No, ninguna de nuestras celebridades modernas nos anunciaba ni prometía la caprichosa creación de Marisalada, las deliciosas figuras de Rosa Mística, Pedro Santaló, la tía María y el comandante del fuerte de San Cristóbal; ninguna nos anunciaba ni prometía el donaire sumo con que está pintada la simplicidad angélica del hermano Gabriel, contrastando con la malicia diabólica de Momo. No tiene el mismo Walter Scott un carácter más verdadero, más cómico ni mejor sostenido que el de don Modesto Guerrero, el comandante susodicho, prototipo de la lealtad, de la resignación y de la benevolencia características del soldado viejo. ¡Y con qué gracia está delineado en cuatro rasgos el barberillo Ramón Pérez! ¡Y el honrado Manuel, tipo perfecto del campesino andaluz, con su inagotable caudal de chistes, y su travesura y su bondad naturales!
Pero la figura que irresistiblemente se lleva el mayor interés del lector, la que siempre domina el cuadro, porque nunca nos es indiferente, si bien casi siempre nos es simpática, es la de Marisalada. Nada más singular, nada más ilógico, y por lo mismo acaso nada más interesante, que aquel adusto carácter, seco y ardiente al mismo tiempo, duro hasta la ferocidad, y capaz, sin embargo, en amor, del más abyecto servilismo -mujer fantástica a veces como un hada, a veces prosaica y rastrera como una mozuela-; conjunto que no se explica, pero que se siente y se ve, y en el que se cree como en una cosa existente, de sensibilidad e indiferencia, de hermosura y fealdad física y moral, de bondad y depravación, ambas nativas, de ingenio elevado y de materialismo grosero -personaje a quien es imposible amar, y a quien, sin embargo, no acertamos a aborrecer-; carácter altamente complejo, que por un lado se roza con la inculta sencillez de la naturaleza salvaje, y por otro participa de los más impuros refinamientos de la corrupción social. Hay en Marisalada algo de la condición indolente y maligna del indio de Cooper, y algo también del escepticismo infernal de la mujer libre de Jorge Sand. Si el autor ha copiado del natural ese singularísimo personaje, es un hábil y muy sagaz observador; si lo ha sacado de su fantasía, es un gran poeta: de todos modos es un profundo conocedor del corazón humano. Por eso sin duda no se empeña en explicar el móvil de las acciones de su protagonista. ¿A qué fin? Ni aun la explicación más ingeniosa podría parecer satisfactoria para los que saben que nada hay en el mundo más irracional que la pasión, como nada hay, muchas veces, más inverosímil que la verdad misma. La Gaviota es un personaje puramente de pasión; la razón no tiene sobre él dominio alguno. La misma espontaneidad algo insensata, la misma obstinación algo brutal que hallamos en sus primeras palabras al presentarla el autor en escena, vemos en todos sus actos hasta el fin de la novela.

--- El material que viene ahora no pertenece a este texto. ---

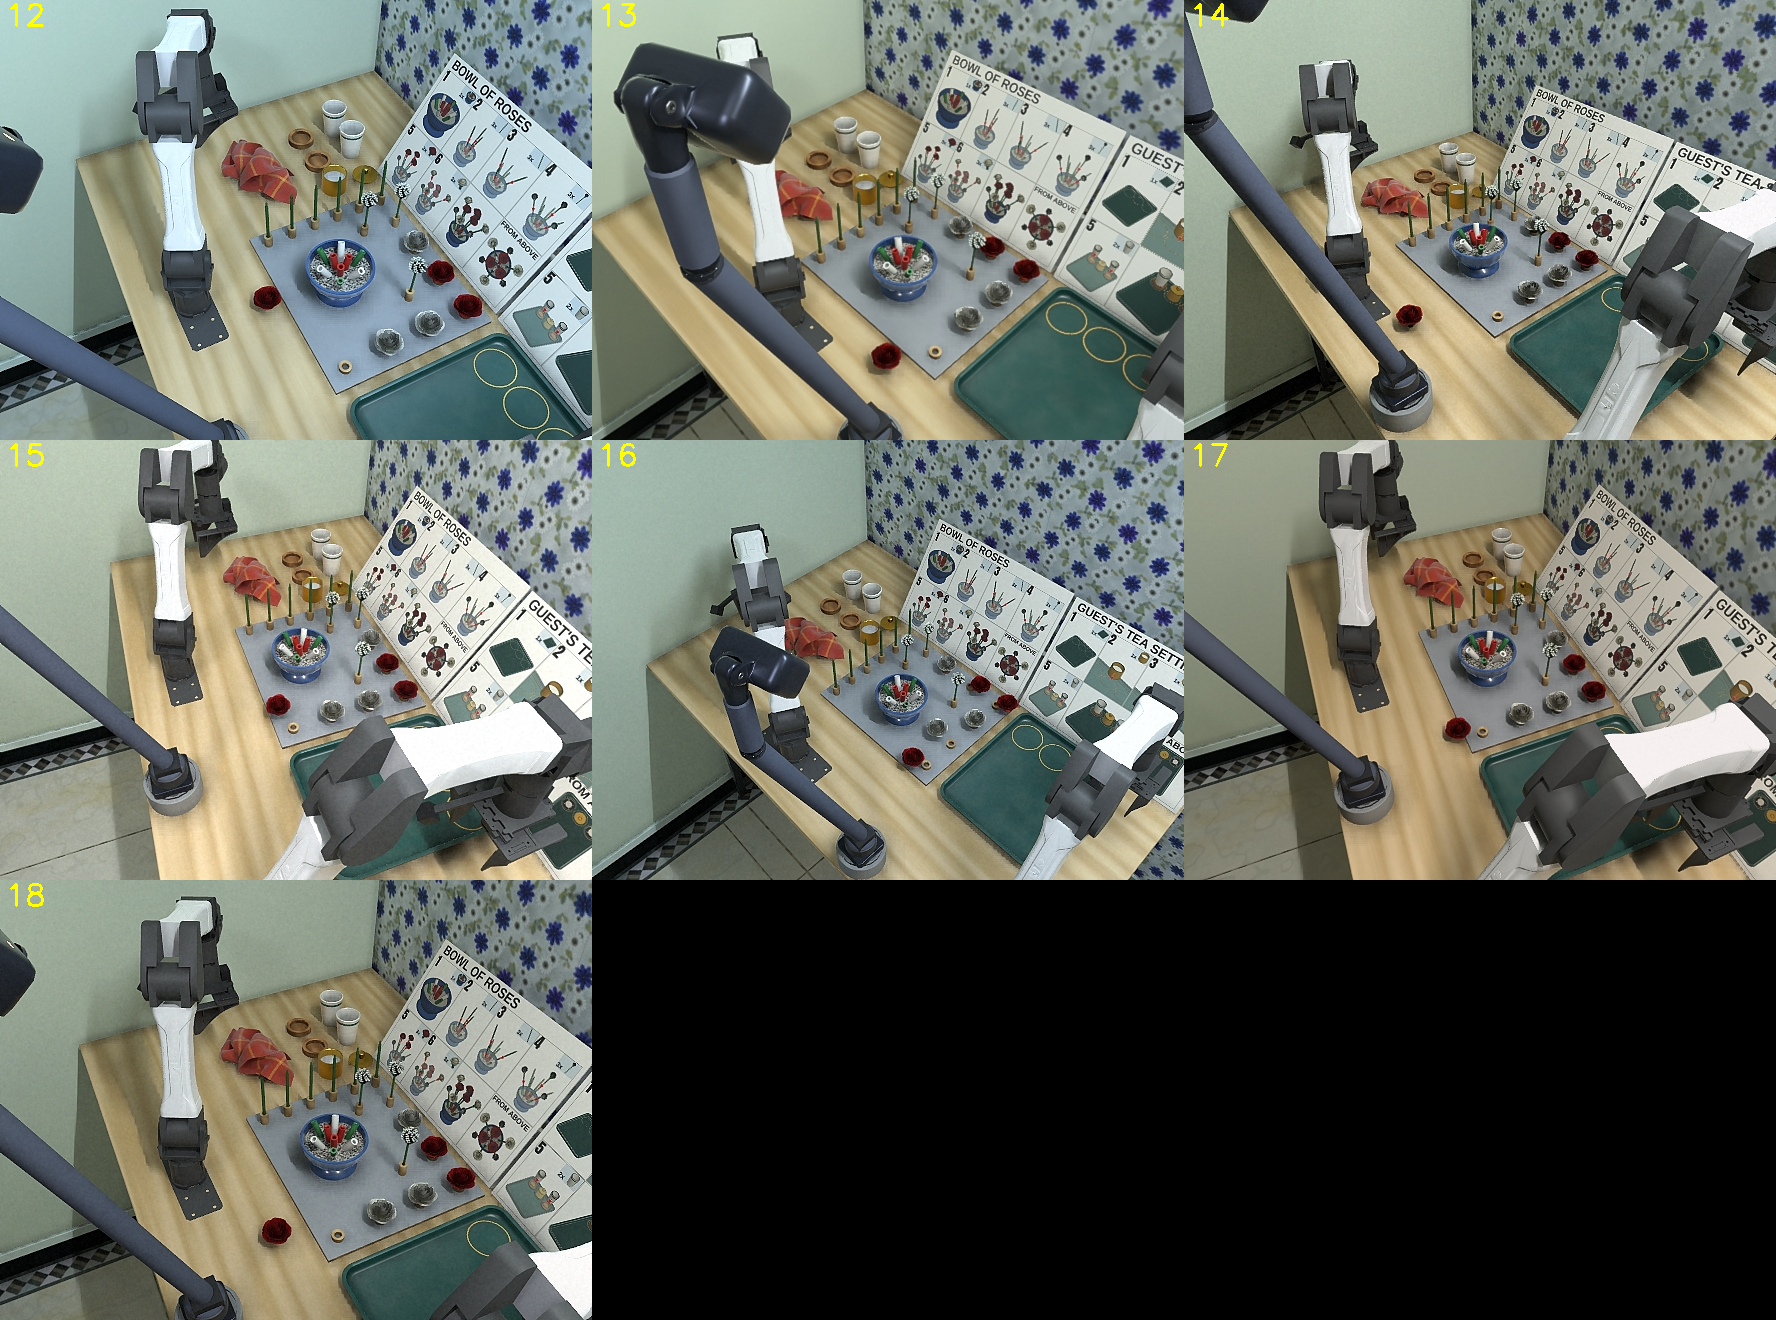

-«Vamos, Marisalada -le dijo (la tía María)-, levántate para que el señor (Stein) te examine.»
Marisalada no mudó de postura.
-«Vamos, hija -repitió la buena mujer-, verás cómo quedas sana en menos que canta un gallo.»
Diciendo estas palabras, la tía María, apoderándose de un brazo de Marisalada, procuraba ayudarla a levantarse.
-«No me da la gana», dijo la enferma arrancándose del brazo de la vieja con una fuerte sacudida.
En el efecto que nos produce el personaje de La Gaviota, como en el género de interés que nos inspira, se nos figura que hay algo del sentimiento de inquieta compasión que nos producen ciertos dementes sosegados, pero sombríos y enérgicos, que parece como que siguen en sus ideas y en sus actos una misteriosa inspiración, de que a nadie dan cuenta, y en la que tienen una fe ciega; de aquí su áspera condición, y el agreste desdén con que acogen las advertencias y los consejos que les da lo que llamamos la cordura humana. Al ver su fe robusta en esa voz íntima que al parecer les guía en su oblicua carrera, al paso que la duda y el temor son la inseparable secuela de nuestras opiniones y de nuestros actos razonables, alguna vez nos hemos sentido a punto de preguntarnos: «¿Serán ellos los cuerdos? ¿Seremos nosotros los locos?»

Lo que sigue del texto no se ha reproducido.